FAQ • institutionnelle • Décompression Neurovertébrale (DNV)

Cadre légal, supervision médicale et organisation des pratiques DNV

Cette FAQ apporte des réponses claires et opérationnelles sur l’organisation, la conformité réglementaire, la traçabilité et la sécurisation des pratiques en Décompression Neurovertébrale (DNV) en France.

La Décompression Neurovertébrale (DNV) constitue-t-elle une nouvelle profession de la santé médicale et paramédicale ?

Non. La DNV ne constitue pas une profession autonome. Elle correspond à une technique instrumentale pouvant être intégrée à l’exercice d’un professionnel de la santé médicale et paramédicale légalement habilité. Elle ne confère aucun droit d’exercice médical ou paramédical indépendant.

Un assistant manipulateur en DNV peut-il exercer de manière autonome ?

Non. L’assistant médico-technique / manipulateur intervient exclusivement sous la supervision et la responsabilité effective d’un professionnel de la santé médicale et paramédicale habilité. Il ne peut ni établir de diagnostic, ni définir un protocole thérapeutique, ni intervenir sans encadrement médical identifié.

Principe clé : l’évaluation clinique, l’indication et la validation des protocoles relèvent exclusivement du praticien habilité.

Quel est le fondement juridique de l’organisation des centres DNV ?

L’organisation repose sur le respect du Code de la la santé médicale et paramédicale publique et des décrets de compétences des professions concernées, ainsi que sur les obligations liées à la responsabilité civile professionnelle. Les actions de formation s’inscrivent dans le cadre du Code du travail (formation professionnelle) et donnent lieu à une attestation conforme.

Pourquoi insister sur la supervision médicale effective ?

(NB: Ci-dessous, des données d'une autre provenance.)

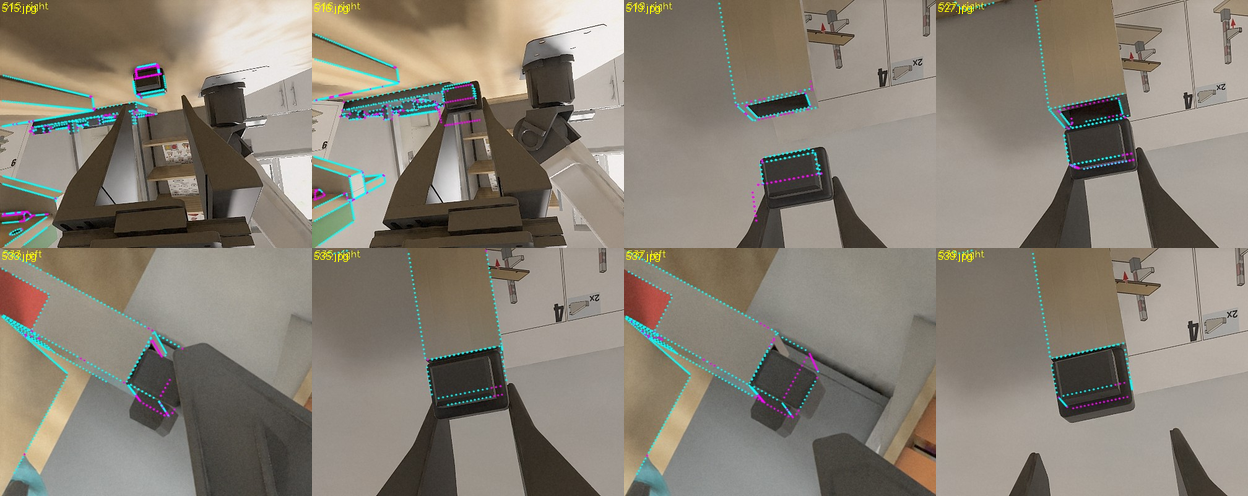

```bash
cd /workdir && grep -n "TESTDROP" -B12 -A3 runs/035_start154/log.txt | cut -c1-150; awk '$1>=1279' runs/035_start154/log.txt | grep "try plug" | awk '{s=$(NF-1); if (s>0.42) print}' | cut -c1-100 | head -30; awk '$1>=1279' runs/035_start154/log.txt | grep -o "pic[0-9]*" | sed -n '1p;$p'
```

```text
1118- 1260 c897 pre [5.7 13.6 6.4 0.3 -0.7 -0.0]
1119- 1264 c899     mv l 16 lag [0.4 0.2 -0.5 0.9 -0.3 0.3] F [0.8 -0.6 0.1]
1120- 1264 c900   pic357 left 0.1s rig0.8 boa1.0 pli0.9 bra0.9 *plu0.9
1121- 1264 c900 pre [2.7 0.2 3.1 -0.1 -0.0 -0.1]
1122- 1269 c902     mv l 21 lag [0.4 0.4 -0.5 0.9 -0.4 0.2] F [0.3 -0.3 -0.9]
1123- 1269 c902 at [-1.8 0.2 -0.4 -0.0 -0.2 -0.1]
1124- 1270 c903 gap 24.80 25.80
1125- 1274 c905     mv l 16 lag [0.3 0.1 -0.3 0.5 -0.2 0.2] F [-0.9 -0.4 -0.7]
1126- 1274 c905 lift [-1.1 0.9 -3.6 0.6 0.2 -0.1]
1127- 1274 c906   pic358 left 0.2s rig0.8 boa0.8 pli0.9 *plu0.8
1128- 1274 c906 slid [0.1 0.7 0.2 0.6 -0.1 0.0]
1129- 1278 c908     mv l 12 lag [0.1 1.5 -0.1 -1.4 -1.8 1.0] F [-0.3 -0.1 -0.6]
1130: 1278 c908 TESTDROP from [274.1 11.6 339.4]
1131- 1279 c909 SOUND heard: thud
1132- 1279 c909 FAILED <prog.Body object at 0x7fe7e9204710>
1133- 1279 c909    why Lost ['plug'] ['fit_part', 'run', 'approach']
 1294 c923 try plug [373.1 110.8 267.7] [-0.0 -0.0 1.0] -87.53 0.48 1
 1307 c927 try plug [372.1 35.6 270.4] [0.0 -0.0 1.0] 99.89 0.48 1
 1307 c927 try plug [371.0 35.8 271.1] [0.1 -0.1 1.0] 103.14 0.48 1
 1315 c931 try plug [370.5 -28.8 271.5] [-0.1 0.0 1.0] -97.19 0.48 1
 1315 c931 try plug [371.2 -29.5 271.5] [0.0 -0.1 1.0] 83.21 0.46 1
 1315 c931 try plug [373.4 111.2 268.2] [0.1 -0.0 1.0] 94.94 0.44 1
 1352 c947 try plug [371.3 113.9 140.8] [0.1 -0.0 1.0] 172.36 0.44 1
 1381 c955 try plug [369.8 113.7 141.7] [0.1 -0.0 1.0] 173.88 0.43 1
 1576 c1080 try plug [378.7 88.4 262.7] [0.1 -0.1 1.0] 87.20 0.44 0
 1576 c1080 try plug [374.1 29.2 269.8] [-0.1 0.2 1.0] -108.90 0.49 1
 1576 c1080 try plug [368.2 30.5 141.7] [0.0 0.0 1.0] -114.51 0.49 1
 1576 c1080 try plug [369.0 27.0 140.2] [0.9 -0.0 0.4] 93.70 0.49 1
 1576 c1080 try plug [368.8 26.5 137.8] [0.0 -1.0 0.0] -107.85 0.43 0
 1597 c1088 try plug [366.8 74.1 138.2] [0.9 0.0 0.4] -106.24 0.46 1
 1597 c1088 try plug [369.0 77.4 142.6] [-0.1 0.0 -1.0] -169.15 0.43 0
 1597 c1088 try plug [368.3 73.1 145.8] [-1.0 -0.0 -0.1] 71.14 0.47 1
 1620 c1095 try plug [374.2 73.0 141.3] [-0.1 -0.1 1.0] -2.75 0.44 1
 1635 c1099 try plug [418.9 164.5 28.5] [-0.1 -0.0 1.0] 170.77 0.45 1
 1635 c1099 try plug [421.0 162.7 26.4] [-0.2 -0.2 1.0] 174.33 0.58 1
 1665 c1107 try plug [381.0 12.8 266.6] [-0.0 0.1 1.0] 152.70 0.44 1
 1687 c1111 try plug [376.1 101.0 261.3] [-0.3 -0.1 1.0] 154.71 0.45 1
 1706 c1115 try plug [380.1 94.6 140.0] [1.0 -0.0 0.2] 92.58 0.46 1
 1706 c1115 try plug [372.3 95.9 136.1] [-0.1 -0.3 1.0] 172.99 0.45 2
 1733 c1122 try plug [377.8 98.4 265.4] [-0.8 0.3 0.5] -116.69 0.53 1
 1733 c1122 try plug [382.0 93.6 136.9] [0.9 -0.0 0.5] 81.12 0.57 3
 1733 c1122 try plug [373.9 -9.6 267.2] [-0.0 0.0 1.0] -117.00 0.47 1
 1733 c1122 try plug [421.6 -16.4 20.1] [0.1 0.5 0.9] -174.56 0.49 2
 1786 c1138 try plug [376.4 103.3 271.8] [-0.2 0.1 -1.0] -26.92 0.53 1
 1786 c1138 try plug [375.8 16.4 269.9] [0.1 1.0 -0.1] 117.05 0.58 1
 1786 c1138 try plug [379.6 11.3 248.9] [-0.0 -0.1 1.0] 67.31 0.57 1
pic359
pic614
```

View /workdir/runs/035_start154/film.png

La supervision effective garantit la sécurité du patient, la cohérence clinique et la conformité réglementaire. Elle clarifie les rôles, limite les risques de dérives organisationnelles et protège l’ensemble des parties prenantes (patients, collaborateurs, structure).

La DNV présente-t-elle un risque de dérive en l’absence de cadre ?

Toute technique instrumentale peut générer un risque si les responsabilités ne sont pas clairement définies. La prévention repose sur un cadre explicite : protocoles formalisés, traçabilité, interdiction d’exercice autonome pour les assistants, et supervision médicale.

Comment la formation contribue-t-elle à la conformité et à la sécurité ?

La formation intègre un positionnement préalable, la validation du cadre d’intervention, un programme structuré, des mises en pratique supervisées et une évaluation continue. Elle rappelle explicitement les limites d’intervention, la non-autonomie et les exigences de sécurité.

La DNV peut-elle être mise en œuvre en dehors d’une structure dirigée par un professionnel de la santé médicale et paramédicale ?

Non. La mise en œuvre des protocoles patients doit s’inscrire dans une organisation placée sous la responsabilité d’un professionnel de la santé médicale et paramédicale légalement habilité, seul compétent pour l’évaluation, l’indication et la validation des protocoles.

Comment répondre aux critiques sur la légitimité ou l’encadrement de la DNV ?

Les interrogations sont légitimes et utiles. Une réponse institutionnelle repose sur : clarification des responsabilités, interdiction de l’autonomie technique non encadrée, exigences de formation, et traçabilité des protocoles. La DNV est présentée comme une technique instrumentale complémentaire, intégrée à une stratégie thérapeutique validée par un professionnel habilité.

Quelles bonnes pratiques organisationnelles sont recommandées pour un centre DNV ?

  • Direction clinique clairement identifiée (professionnel de la santé médicale et paramédicale habilité).
  • Protocoles patients formalisés, validés et tracés.
  • Définition écrite des rôles (praticien / assistant manipulateur).
  • Traçabilité des séances (questionnaires, paramètres, incidents, suivi).
  • Règles de sécurité et contre-indications opérationnelles.
  • Formation et évaluations documentées.

En quoi cette structuration protège-t-elle les partenaires et la filière ?

En clarifiant les responsabilités, en interdisant toute autonomie non encadrée, et en documentant la formation, les protocoles et le suivi, l’organisation limite les risques d’exercice illégal, renforce la sécurité patient et assure une conformité vérifiable.